During the years of the World War, the cultural exile has led architects, artists and intellectuals to move away from their homeland, far from the anti-Semitic pressure. Alongside them, more unfortunate, long lists of lost identities. People who have been denied the right of their expression, removed from the professional registers and excluded without possibility of objection
When in 1797 Francisco Goya created “The Sleep of Reason Produces Monsters”, he could not imagine that the Twentieth century would give rise to one of the most dramatic moments in the history of mankind.
Hate crimes, conflicts and racist manifestations were the wind of anticipation of the years just before the Second World War, when the fascist influence – and then the Nazi – was in the air. Discrimination and fear became the new sentiments that pushed society towards one of the most terrible moments of darkness.
“Personnes”, title of an artistic installation by Christian Boltanski – son of Jewish father –, plays on the ambiguity of the French term: to the singular it means “nobody”, to the plural “people.” Not directly linked to the Holocaust, the 2010 work for the Grand Palais in Paris presents itself as an incessant question about memory. Several elements evoke the Shoah, including the presence of clothes as “equivalent of the body”, image that refers to the undressing at the concentration camps, when, after crossing the threshold, thousands and thousands of people were forced to undress themselves of their identities.
Racial laws represent the sad apotheosis of a long process of changing the Italian and European law system, as well as the socio-cultural one. In Italy, on 29 June 1939 the elimination of Jews from professional registers was issued by requiring the total cessation of all occupational benefits (L. 29 June 1939-XVII, n. 1054, Discipline of the exercise of the professions by citizens of the Jewish race – OJ n. 179, 2 August 1939).

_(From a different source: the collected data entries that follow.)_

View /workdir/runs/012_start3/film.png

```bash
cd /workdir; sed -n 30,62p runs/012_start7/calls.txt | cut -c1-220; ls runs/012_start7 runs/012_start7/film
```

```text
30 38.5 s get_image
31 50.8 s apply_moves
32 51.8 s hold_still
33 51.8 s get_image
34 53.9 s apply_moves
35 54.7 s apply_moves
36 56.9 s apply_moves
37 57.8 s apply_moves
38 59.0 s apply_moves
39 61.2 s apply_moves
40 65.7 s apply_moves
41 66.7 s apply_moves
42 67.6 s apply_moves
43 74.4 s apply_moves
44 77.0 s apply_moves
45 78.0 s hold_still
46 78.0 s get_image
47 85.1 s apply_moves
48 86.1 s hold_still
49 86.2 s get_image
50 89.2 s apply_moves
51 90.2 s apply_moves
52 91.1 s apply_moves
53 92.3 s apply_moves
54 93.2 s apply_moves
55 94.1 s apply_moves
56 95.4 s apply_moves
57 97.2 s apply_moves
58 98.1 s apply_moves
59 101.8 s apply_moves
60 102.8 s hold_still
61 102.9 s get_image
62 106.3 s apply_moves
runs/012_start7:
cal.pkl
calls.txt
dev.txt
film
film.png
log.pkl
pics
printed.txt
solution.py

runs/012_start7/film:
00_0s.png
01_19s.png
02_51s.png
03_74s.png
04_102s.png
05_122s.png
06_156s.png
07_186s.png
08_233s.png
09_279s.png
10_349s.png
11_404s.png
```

At the same time, a long and difficult migration starts to push away from their homeland several intellectuals among the European cultural landscape. However, the driving force of this process is not only rooted in anti-Semitism, but more widely in the oppression of any form of possible political and cultural threat. Alongside the others, long lists of architects begin to mark the exodus of a huge artistic exile.
Erich Mendelsohn, removed from the “German architects’ Union” and excluded from the Prussian Academy of Arts; Marcel Breuer, who left the Nazi Germany in ‘36 thanks to Gropius, who was already in the United States; Hilberseimer, reported by the Gestapo in 1933 together with Kandinsky and fled to America as many other members of the Bauhaus; Bruno Taut, moved to Japan and then Turkey; Belgiojoso, first supporter of international modernism, co-founder of BBPR and later deported to Mauthausen.
Architects and artists able to escape from a dramatic war. And, next to them, long lists of unknown names arrived to us without memory, in one voice. A garden of lost identities to which it has been forbidden to bloom. People whose right to profession, to expression has been denied. People who didn’t have the opportunity to express themselves through their work. People removed from their professional register, excluded and cancelled without any possibility of objection.
“The art of “building walls” retains a particular validity of human witness”, were Daniele Carabi’s words, Jewish architect deleted from the professional list “in defense of the Italian race” and forced to escape to Brazil. Yet, in the same years, walls and walls of brick were erected to build the concentration camps scattered throughout Europe. Those same walls, whose material is the expression of the continuous evolution of society, became silent enclosures of the industries of death.
“Muerte” is the fifteenth – and last – number of San Rocco magazine. Among the magazine’s contributions Irénée Scalbert recalls the image of Auschwitz and its architecture of extreme functionalism, using Pier Vittorio Aureli’s words: “The barest essential existence”. An architecture far from mankind, reduced to essentialism, to synthesis in form, as in process. To a nakedness which contains within itself the harshest sense of bewilderment, the idea of the human body as a mere set of organs capable of carrying out a task– just as the concentration camp is divided into parts, sections, each with its mechanical function to achieve a single (inhuman) objective. “But how bare must the barest be?” wonders Irénée Scalbert, “Auschwitz demonstrates that human life offers no objective basis upon which to establish such a minimum.”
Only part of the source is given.